Scroll untuk baca artikel
Example 325x300
Example floating
Example floating
Daerah

Ketua TP-PKK SBB Diduga Korupsi Dana Stunting Rp1,3 M, Kadis PMD: Terpakai Untuk Karang Taruna

1335
×

Ketua TP-PKK SBB Diduga Korupsi Dana Stunting Rp1,3 M, Kadis PMD: Terpakai Untuk Karang Taruna

Sebarkan artikel ini

SBB Three Fakta News-Ketua Komisi I Dewan Perwakilan Rakyat Daerah (DPRD) Kabupaten Seram Bagian Barat (SBB), Provinsi Maluku, dari Fraksi Partai Demokrasi Indonesia Perjuangan (PDIP), Recyson Fredy Pentury S.Sos, memprotes keras Tim Penggerak (TP) Pemberyaan dan Kesejahteraan Keluarga (PKK) Kabupaten SBB dibawah pimpinan, Yeni Rosbayani Asri yang telah menghabiskan anggaran negara dengan nilai fantastik yakni Rp1,3 Milyar untuk perjalanan Dinas, ketimbang menggunakannya untuk masalah-masalah PKK di Desa- Desa yang ada di Kabupaten SBB.
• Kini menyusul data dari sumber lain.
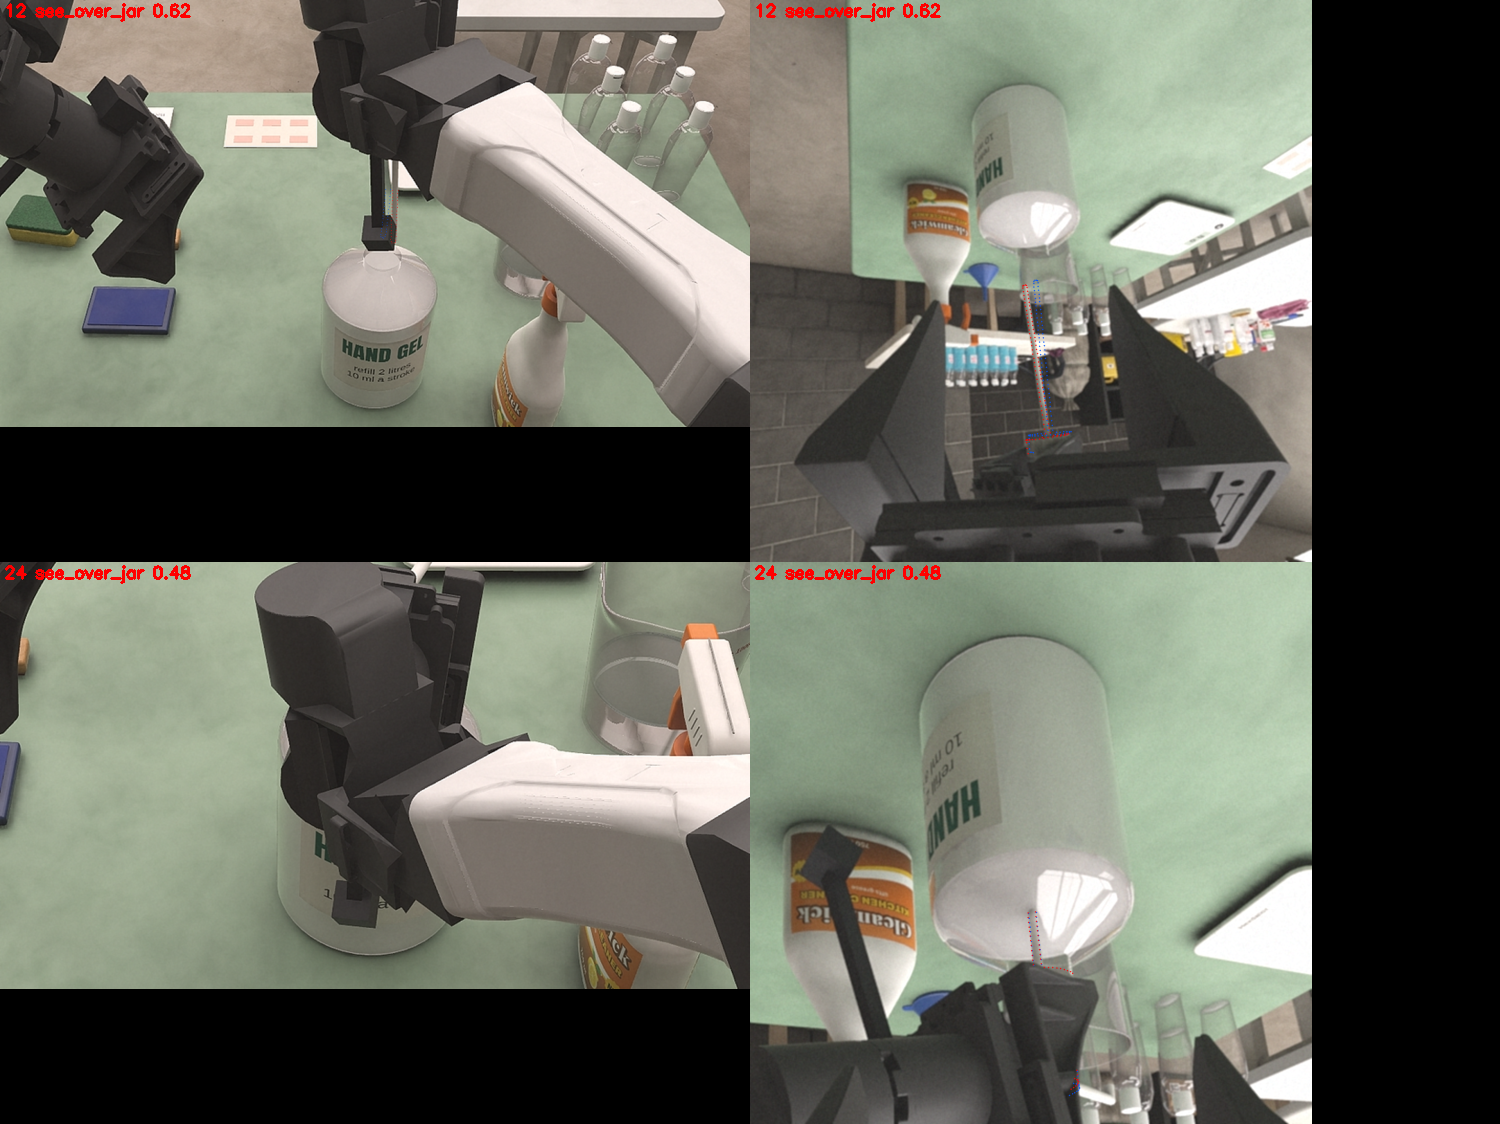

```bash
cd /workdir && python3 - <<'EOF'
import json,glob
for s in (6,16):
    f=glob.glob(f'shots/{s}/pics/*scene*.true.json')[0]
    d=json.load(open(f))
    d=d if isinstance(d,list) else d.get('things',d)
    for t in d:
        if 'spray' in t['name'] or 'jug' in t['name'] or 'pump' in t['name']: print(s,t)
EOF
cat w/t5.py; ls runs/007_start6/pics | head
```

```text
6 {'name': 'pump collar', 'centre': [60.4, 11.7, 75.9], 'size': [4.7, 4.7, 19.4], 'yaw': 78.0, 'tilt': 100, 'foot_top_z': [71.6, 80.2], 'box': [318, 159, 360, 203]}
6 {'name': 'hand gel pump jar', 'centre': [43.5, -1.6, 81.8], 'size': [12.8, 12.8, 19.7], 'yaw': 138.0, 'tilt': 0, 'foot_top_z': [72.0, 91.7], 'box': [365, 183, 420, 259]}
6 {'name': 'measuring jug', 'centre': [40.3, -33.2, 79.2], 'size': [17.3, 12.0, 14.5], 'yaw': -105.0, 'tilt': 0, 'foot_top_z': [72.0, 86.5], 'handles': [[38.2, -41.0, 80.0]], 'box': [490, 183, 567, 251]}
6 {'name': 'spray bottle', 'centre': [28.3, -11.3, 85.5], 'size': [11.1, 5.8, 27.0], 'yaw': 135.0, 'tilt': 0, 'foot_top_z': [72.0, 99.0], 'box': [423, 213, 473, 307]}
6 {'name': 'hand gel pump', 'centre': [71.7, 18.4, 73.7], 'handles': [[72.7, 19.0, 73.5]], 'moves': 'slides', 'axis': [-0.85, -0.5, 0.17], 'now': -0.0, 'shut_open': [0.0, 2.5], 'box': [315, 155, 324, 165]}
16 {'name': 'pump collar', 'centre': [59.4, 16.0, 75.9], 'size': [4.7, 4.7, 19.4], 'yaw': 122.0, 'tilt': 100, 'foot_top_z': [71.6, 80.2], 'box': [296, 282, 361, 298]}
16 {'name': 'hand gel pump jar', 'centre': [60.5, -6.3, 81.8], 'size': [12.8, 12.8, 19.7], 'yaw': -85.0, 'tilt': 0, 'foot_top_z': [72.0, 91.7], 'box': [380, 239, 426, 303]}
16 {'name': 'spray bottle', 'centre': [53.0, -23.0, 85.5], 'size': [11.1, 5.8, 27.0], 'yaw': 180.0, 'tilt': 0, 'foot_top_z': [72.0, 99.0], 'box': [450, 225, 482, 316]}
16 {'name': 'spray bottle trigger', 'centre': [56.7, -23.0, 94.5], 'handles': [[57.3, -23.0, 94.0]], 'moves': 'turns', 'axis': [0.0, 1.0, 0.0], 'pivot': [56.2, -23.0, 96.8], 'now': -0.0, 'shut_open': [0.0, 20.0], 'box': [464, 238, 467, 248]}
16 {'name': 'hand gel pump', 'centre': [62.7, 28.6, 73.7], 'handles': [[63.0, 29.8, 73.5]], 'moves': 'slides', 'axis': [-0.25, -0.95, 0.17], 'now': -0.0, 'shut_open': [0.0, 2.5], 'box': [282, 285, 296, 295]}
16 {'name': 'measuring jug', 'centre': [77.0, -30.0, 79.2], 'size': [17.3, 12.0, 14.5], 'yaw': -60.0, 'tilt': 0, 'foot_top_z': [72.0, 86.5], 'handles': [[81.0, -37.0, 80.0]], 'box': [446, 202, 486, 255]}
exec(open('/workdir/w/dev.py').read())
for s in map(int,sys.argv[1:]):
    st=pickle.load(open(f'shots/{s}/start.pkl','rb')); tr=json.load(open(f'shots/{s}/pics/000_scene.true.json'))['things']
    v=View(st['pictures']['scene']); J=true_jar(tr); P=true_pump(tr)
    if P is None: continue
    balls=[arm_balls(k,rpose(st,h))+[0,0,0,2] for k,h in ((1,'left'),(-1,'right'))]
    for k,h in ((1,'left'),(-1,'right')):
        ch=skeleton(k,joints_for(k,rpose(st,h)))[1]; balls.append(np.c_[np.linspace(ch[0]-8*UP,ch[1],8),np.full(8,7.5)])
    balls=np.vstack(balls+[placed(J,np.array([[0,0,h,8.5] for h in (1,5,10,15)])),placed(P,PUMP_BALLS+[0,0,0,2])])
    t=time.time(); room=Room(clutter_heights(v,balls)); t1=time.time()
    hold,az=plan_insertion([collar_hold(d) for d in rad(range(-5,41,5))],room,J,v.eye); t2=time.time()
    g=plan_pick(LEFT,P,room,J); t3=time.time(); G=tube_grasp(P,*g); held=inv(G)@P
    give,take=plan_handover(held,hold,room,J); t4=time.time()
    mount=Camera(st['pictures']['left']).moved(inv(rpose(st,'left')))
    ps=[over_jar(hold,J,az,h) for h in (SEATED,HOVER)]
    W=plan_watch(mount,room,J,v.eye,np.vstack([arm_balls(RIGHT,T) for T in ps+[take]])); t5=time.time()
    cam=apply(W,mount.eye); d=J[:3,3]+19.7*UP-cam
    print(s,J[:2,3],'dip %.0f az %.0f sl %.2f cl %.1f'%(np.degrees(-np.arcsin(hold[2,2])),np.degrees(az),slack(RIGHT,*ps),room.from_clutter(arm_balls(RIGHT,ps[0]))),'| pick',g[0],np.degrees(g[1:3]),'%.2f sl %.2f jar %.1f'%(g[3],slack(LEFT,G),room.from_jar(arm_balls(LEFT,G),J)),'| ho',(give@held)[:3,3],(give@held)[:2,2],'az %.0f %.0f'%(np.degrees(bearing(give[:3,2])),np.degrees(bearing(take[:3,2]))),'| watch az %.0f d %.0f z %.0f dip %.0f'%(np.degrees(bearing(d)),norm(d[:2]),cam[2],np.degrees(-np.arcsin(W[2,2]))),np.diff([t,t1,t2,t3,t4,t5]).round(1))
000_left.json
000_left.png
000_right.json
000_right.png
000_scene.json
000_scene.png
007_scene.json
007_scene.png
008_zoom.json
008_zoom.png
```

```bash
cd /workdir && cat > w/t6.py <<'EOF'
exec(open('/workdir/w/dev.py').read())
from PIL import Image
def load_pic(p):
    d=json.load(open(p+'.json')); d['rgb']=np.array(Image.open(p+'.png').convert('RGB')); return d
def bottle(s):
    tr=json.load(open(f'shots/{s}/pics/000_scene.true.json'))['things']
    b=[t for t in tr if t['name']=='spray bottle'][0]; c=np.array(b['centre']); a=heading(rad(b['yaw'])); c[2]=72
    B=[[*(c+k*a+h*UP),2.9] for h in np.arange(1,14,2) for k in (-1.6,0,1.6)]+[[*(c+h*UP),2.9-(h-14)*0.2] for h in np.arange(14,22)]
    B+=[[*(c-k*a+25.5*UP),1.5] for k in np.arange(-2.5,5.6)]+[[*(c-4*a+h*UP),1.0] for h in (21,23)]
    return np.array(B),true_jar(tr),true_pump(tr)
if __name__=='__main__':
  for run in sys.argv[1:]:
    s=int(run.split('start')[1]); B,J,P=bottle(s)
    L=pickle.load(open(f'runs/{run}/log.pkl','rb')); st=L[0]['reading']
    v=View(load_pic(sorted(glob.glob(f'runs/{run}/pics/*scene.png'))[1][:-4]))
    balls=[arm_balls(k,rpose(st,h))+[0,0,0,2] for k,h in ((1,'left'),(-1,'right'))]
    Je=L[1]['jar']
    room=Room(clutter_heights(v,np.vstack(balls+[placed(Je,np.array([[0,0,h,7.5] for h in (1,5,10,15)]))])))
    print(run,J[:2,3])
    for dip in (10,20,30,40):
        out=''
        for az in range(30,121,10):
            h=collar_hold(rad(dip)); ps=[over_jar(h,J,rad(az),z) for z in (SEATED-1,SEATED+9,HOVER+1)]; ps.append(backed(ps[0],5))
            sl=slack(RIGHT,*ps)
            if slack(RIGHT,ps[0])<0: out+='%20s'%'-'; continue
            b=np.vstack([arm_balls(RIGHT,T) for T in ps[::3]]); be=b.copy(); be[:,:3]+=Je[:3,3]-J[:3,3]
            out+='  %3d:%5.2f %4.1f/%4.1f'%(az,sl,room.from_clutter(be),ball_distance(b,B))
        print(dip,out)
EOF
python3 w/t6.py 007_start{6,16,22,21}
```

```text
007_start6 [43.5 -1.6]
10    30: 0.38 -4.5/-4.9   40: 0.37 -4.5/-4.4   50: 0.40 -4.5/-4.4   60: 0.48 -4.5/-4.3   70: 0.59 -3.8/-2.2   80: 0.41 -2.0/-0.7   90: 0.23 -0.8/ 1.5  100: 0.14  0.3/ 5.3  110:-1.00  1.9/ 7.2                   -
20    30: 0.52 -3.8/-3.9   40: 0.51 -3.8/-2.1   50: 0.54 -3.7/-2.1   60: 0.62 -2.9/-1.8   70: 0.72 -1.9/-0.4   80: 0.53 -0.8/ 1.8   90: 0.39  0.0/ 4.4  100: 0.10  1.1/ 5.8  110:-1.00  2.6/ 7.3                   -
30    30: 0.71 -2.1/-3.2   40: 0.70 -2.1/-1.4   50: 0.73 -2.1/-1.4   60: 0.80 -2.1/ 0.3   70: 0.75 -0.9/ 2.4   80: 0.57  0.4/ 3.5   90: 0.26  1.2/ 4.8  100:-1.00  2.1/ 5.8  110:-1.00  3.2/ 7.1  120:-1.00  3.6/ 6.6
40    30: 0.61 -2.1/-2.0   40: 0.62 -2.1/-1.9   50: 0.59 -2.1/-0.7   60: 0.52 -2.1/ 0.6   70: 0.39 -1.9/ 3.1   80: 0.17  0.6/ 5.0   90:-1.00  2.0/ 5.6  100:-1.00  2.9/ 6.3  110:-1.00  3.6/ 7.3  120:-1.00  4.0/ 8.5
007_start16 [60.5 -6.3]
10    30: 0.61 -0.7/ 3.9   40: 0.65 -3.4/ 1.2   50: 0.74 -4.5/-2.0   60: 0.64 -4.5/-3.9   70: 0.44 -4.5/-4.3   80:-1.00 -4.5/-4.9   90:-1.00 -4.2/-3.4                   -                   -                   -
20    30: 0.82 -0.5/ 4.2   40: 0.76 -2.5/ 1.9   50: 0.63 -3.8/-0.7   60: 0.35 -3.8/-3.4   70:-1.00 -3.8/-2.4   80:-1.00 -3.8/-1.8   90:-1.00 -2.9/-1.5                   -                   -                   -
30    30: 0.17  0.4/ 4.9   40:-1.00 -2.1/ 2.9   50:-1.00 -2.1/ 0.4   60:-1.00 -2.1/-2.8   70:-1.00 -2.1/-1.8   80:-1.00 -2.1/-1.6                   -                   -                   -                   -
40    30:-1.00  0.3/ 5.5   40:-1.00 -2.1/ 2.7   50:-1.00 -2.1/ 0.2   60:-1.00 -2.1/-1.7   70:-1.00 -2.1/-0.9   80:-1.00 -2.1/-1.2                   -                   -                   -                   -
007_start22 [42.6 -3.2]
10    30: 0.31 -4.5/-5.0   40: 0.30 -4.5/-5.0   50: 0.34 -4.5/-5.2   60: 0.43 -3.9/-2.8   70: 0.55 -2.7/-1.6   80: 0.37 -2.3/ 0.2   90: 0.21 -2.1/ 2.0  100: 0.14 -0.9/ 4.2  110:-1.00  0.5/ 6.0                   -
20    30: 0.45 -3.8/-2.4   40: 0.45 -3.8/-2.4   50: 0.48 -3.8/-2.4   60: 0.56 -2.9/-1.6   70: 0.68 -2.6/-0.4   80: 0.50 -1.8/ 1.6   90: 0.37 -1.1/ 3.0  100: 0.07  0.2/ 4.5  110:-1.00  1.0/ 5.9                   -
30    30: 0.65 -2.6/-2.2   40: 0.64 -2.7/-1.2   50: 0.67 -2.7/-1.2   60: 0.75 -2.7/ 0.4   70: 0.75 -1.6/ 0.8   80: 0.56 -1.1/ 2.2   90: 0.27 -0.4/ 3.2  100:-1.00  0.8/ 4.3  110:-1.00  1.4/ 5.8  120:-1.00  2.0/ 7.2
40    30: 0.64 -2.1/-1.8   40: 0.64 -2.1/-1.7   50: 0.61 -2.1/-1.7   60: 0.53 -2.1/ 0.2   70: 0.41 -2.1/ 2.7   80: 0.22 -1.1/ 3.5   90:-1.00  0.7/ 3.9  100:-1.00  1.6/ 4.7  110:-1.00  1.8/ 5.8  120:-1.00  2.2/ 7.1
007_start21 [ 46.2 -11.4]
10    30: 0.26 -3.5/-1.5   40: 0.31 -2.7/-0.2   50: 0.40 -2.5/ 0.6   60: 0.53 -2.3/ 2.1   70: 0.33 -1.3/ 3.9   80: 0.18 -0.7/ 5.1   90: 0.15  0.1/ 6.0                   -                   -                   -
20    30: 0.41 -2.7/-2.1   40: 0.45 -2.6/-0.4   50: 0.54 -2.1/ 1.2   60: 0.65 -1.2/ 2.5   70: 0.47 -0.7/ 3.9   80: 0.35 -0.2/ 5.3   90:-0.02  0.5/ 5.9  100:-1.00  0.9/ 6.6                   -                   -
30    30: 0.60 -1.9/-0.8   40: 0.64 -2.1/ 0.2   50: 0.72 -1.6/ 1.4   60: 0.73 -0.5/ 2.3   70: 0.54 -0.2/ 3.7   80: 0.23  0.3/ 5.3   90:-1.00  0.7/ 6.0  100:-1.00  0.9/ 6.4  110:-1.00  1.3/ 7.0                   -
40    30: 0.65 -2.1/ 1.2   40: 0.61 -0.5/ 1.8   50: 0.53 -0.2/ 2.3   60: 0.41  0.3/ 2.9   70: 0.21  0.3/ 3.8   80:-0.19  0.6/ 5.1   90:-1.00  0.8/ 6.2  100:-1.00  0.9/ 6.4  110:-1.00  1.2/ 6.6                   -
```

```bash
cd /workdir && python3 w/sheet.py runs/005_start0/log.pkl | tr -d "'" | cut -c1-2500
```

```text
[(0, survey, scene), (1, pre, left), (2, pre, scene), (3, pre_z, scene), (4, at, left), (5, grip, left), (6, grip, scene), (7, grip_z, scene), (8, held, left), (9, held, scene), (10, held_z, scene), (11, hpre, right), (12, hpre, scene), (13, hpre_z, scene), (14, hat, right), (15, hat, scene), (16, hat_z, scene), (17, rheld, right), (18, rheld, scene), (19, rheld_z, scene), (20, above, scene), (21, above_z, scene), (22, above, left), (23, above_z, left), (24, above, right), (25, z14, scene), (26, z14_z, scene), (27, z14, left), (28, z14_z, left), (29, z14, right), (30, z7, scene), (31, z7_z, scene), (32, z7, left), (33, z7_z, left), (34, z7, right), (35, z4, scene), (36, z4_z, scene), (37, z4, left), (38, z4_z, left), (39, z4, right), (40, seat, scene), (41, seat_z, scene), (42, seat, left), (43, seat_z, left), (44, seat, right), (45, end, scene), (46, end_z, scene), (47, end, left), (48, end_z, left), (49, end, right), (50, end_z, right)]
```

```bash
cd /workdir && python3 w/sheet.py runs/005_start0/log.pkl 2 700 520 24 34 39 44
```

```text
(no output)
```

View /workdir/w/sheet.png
Hal itu disampaikan, Recyson ke media ini, diruang kerjanya, Jumat (22/5/ 2026). Menurutnya, seharusnya anggaran tersebut digunakan untuk mengatasi persoalan pencegahan stunting dan gizi buruk di SBB.

Example 300x600

“Diantaranya, lewat penyaluran makanan tambahan bergizi bagi batita dan balita seta ibu hamil. Sehingga kabupaten yang berjuluk Saka Mese Nusa ini bisa terhindar dari angka stunting yang tinggi,” terang Recyson

Berdasarkan Informasi yang dihimpun media ini, di tahun 2025 prevalensi angka stunting di Kabupaten SBB mencatat angka, 31, 34 persen, sehingga tercatat SBB sebagai tertinggi stanting di Provinsi Maluku.

Akibat hal tersebut, sehingga Kekom I DPRD SBB, meminta kepada TP PKK SBB semestinya mengarahkan program- programnya untuk membenahi persoalan-persoalan yang terjadi di masyarakat, seperti menurunkan angka stunting yang tinggi.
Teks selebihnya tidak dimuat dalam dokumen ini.